Мастер резко отстранился от нее, уставившись на раздраженную фигуру.
— Давайте просто зашьем его… Просто сделайте узел, и ремень будет готов. Это же дело пятнадцати минут, а мы растянули его почти на час… Это невыносимо!
— Ты сказала, что ты не торопишься… — угрюмо сказал мастер, возвращаясь на свое место… Девушкам не стоит материться, это вас сразу портит… Это всех портит.
— Я просто очень устала, — сказала девушка, плюхнувшись в кресло, продолжая трясти ногой.
— Мы разговаривали… — продолжил мастер, ковыряясь со шнуровкой, — Я вот так тут сижу, и мне так нравится, что люди приходят, такие все разные, все интересные… Вот ты в меде учишься, могла бы рассказать, как тебе… нравится ли, не нравится… И обсудить с клиентом люблю, что бы он хотел, как он это видит. Мне так нравится… мне так важно – посидеть, поговорить…
— А мне важно получить свой ремень! — не выдержала девушка.
Мастер поднял глаза на нее, и они начали наливаться каким-то ужасающим блеском.
— Вот… — сказал он, кривя губы. — Вот в этом вся и разница. В этом-то и проблема, знаешь? Что нам нужны разные вещи.
Девушка смотрела на полки, заваленные бесчисленными лоскутами кожи, старыми ботинками, туфлями, сумочками, барсетками, там же и инструменты, и какие-то агрегаты.

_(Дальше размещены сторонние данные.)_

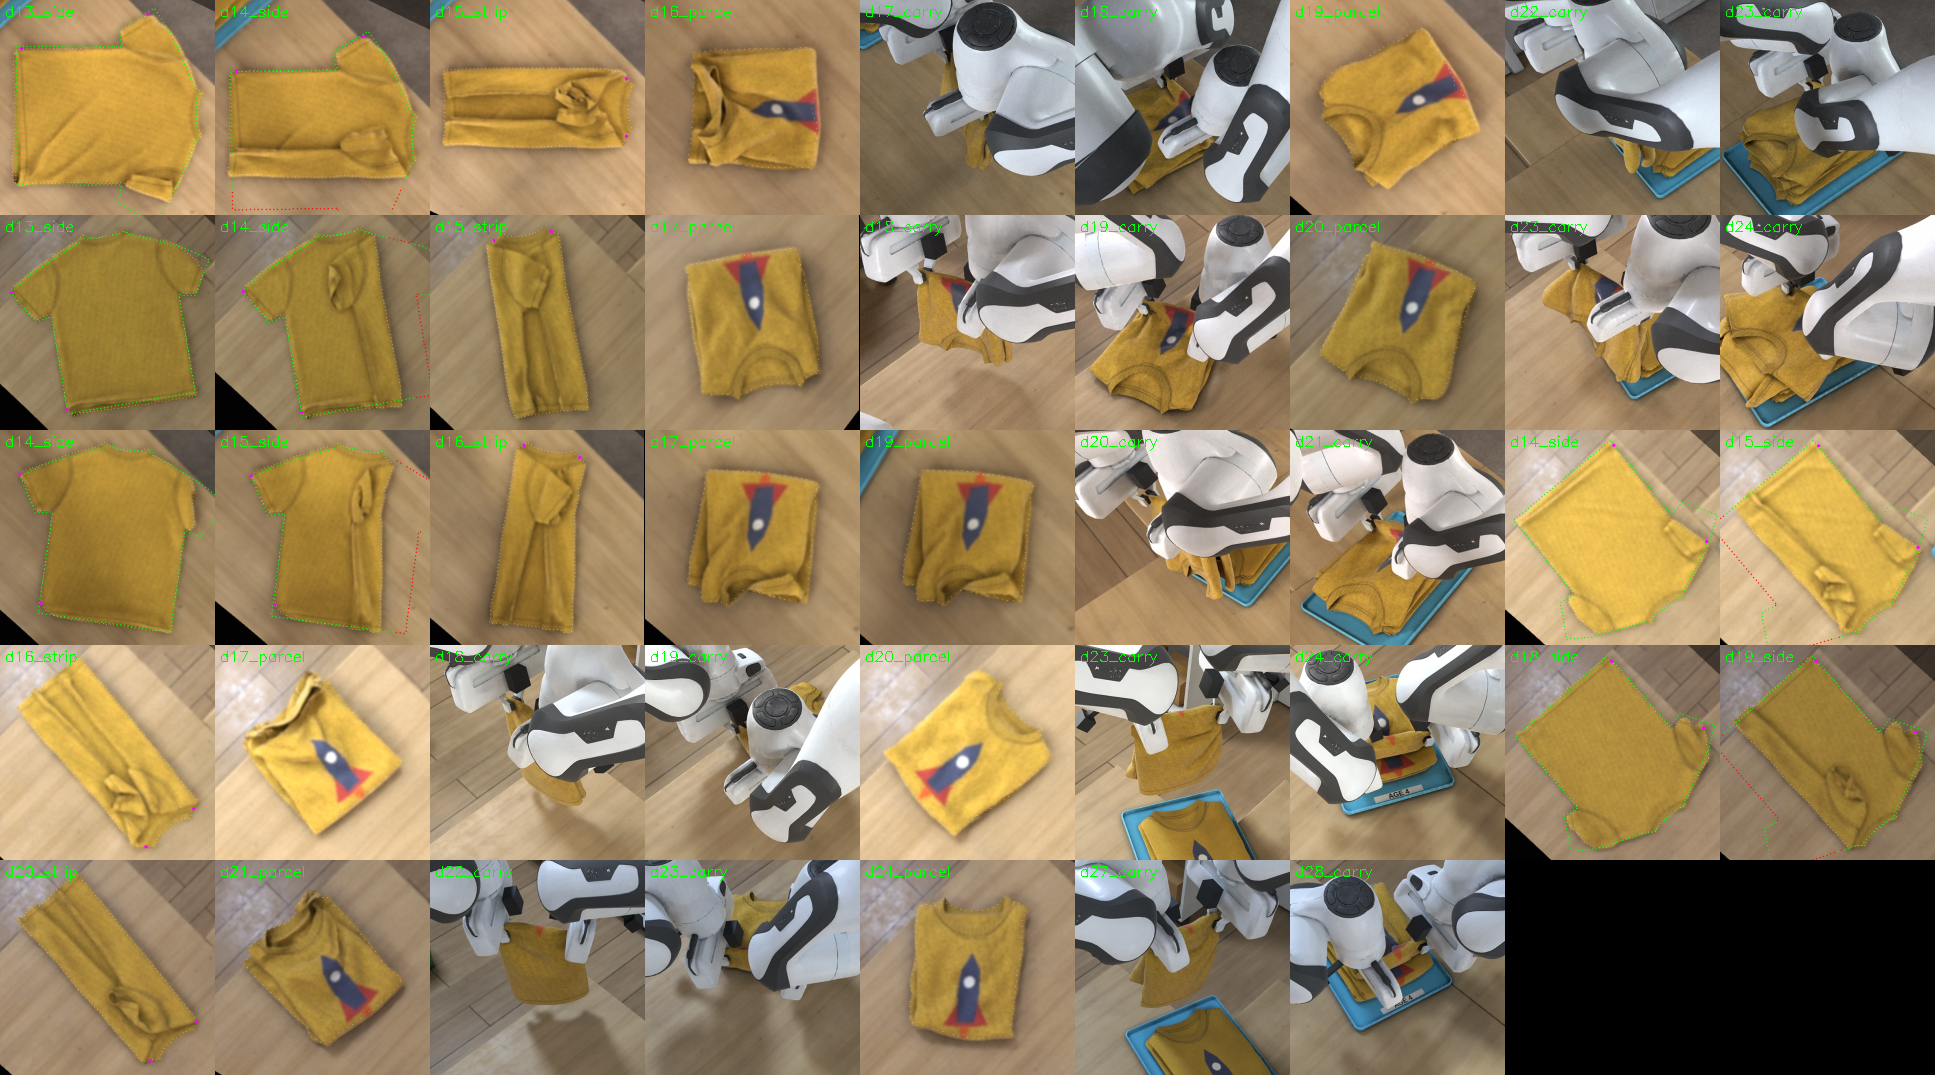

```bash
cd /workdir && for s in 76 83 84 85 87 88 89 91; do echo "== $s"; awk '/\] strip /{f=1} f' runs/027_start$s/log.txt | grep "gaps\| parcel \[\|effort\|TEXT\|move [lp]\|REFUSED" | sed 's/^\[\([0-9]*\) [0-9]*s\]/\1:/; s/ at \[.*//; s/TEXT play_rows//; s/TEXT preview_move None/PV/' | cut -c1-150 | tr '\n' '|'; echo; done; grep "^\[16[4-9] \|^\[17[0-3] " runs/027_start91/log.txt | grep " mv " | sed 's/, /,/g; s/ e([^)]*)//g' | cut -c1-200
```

Она успокоилась, но теперь не могла сказать ни слова, не могла поднять глаз.
— Я ведь радуюсь так от этого… — лепетал мастер, — когда клиент приходит, рассказывает, когда ему нравится, что я делаю. Ведь это же важно, чтобы клиенту нравилось? Важно, чтобы он был доволен?
— Я радуюсь, когда клиент возвращается, потому что знает, что Айк все делает на совесть, что Айк всегда с Богом и любит свое дело. Говорит: «привет, Айк, вот, у меня сломалось тут… сделай, а? Я вот так хочу… а ты как считаешь, так надо или по-другому? Давай посмотрим. Вместе сделаем» Вот от этого я радуюсь, что все с Богом, что все в радости, что все довольны. А я доволен, когда клиент доволен, когда он радуется вместе со мной.
Они помолчали, мастер все возился со шнуровкой, иногда приговаривая что-нибудь, чтобы разбавить тишину.
— А все таки, не матерись больше, Рита… Не будешь? Ты такая красивая. Женственная. Кожа у тебя белая. А это все портит… Все…
А затем он внезапно остановился. Посмотрел на шнуровку. Покрутил головой. Затем вдруг решил:
— Нет, все-таки я хочу попробовать другую шнуровку… — сказал он, безжалостно распуская кресты… — Я ее еще никогда не делал. Мне самому интересно попробовать. Ты можешь не смотреть, если не интересно… Я думал, у тебя время есть… А мне самому хочется красиво сделать.
Девушка свела брови и потерла глаза рукой. Она положила голову на руку и молча стала ждать, когда мастер закончит свое дело. Тот продолжал шнуровать несчастный ремень… скреплять его с помощью шести дырочек с одной стороны и с другой. Он покручивал голову, проверял, все ли верно… Иногда что-то приговаривал и все равно не оставлял собеседницу без разговора.
— Ну, как-то так, — сказал он, завязывая узел. — Теперь померь.
Девушка послушно взяла ремень и обернула его вокруг талии.
— Мне нравится, — сказала она.
— У всего есть своя цена. Вы же должны знать. Я, например, знаю, сколько примерно стоит починить каблук, я бы дала столько, сколько это стоит, про ремни не знаю.
— Знаете, я ремень первый раз делал, не знаю, какая цена.
— Вот, — протянула она деньги, — двести рублей. И спасибо.